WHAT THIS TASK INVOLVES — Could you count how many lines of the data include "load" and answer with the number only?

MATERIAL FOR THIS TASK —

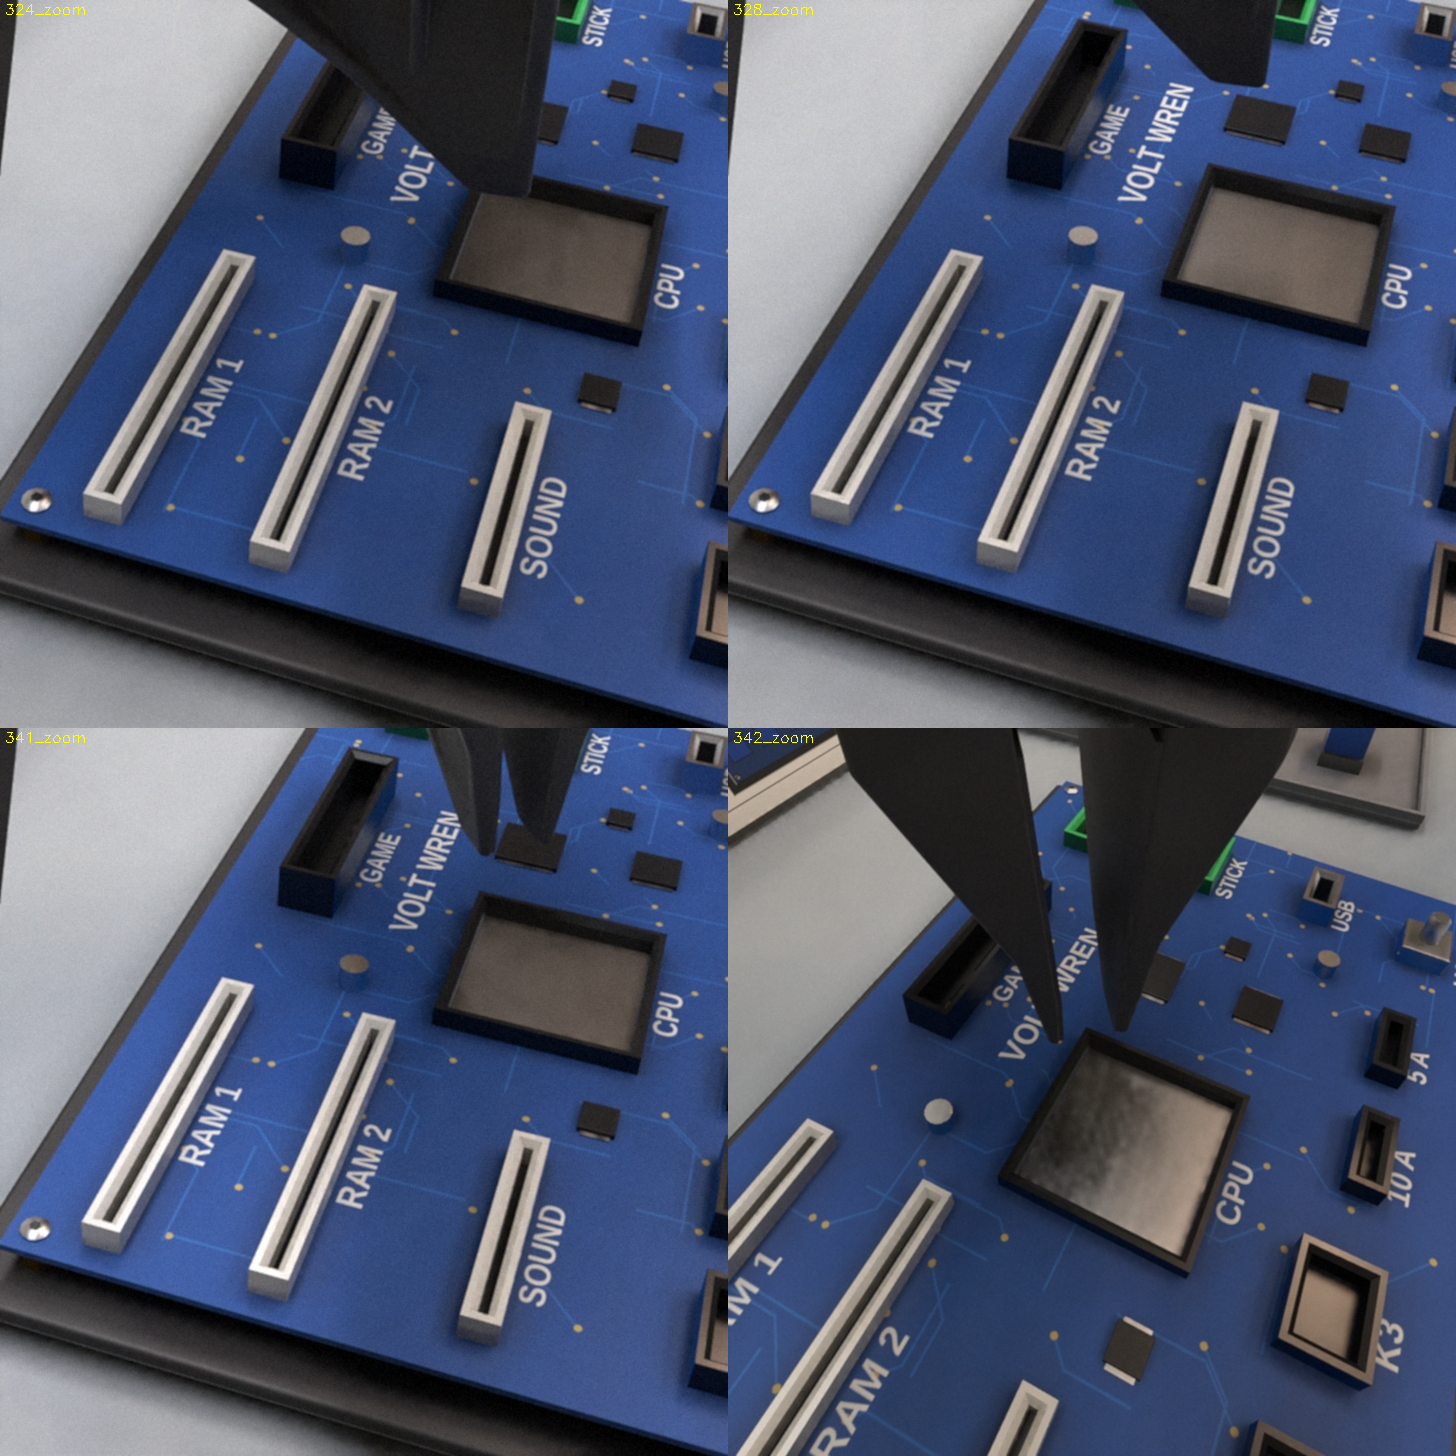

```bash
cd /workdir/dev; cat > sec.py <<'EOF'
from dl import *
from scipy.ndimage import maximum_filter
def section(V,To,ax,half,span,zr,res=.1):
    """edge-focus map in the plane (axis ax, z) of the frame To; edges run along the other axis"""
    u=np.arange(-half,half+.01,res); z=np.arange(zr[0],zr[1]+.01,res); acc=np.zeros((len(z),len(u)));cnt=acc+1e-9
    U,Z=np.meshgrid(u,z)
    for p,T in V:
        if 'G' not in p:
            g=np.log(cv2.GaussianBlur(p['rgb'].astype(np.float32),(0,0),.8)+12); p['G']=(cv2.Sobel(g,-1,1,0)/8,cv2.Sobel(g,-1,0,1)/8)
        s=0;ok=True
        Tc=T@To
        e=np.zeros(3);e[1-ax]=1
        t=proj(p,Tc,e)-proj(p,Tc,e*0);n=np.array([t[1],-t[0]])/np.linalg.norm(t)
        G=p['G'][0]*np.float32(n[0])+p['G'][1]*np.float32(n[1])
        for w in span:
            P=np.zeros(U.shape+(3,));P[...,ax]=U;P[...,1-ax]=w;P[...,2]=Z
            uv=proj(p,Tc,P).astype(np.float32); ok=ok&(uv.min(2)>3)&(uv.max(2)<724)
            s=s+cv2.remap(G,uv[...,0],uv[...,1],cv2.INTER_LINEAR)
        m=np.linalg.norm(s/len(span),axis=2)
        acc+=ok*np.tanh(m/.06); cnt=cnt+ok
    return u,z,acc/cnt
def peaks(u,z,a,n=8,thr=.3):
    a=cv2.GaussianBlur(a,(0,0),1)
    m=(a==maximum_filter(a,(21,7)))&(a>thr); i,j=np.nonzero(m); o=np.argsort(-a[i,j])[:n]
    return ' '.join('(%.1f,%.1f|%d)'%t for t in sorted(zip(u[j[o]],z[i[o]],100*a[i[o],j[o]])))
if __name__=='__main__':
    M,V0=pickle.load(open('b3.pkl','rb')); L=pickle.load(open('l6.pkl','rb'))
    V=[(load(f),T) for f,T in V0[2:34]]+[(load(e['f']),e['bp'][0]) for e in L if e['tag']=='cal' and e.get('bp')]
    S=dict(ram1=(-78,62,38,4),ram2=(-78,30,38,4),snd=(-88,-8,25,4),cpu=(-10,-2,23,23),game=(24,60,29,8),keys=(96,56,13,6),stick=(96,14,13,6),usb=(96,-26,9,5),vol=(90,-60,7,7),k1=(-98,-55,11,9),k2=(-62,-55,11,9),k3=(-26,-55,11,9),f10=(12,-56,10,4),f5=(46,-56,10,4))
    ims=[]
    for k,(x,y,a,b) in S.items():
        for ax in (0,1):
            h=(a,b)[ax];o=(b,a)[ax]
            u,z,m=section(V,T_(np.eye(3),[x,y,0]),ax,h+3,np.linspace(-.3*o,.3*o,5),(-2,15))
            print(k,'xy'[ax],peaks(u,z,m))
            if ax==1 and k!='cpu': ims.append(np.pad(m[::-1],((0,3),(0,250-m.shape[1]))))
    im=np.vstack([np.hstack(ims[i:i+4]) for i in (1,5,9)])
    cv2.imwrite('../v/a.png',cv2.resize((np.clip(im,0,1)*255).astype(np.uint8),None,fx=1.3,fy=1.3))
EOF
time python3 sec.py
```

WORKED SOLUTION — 2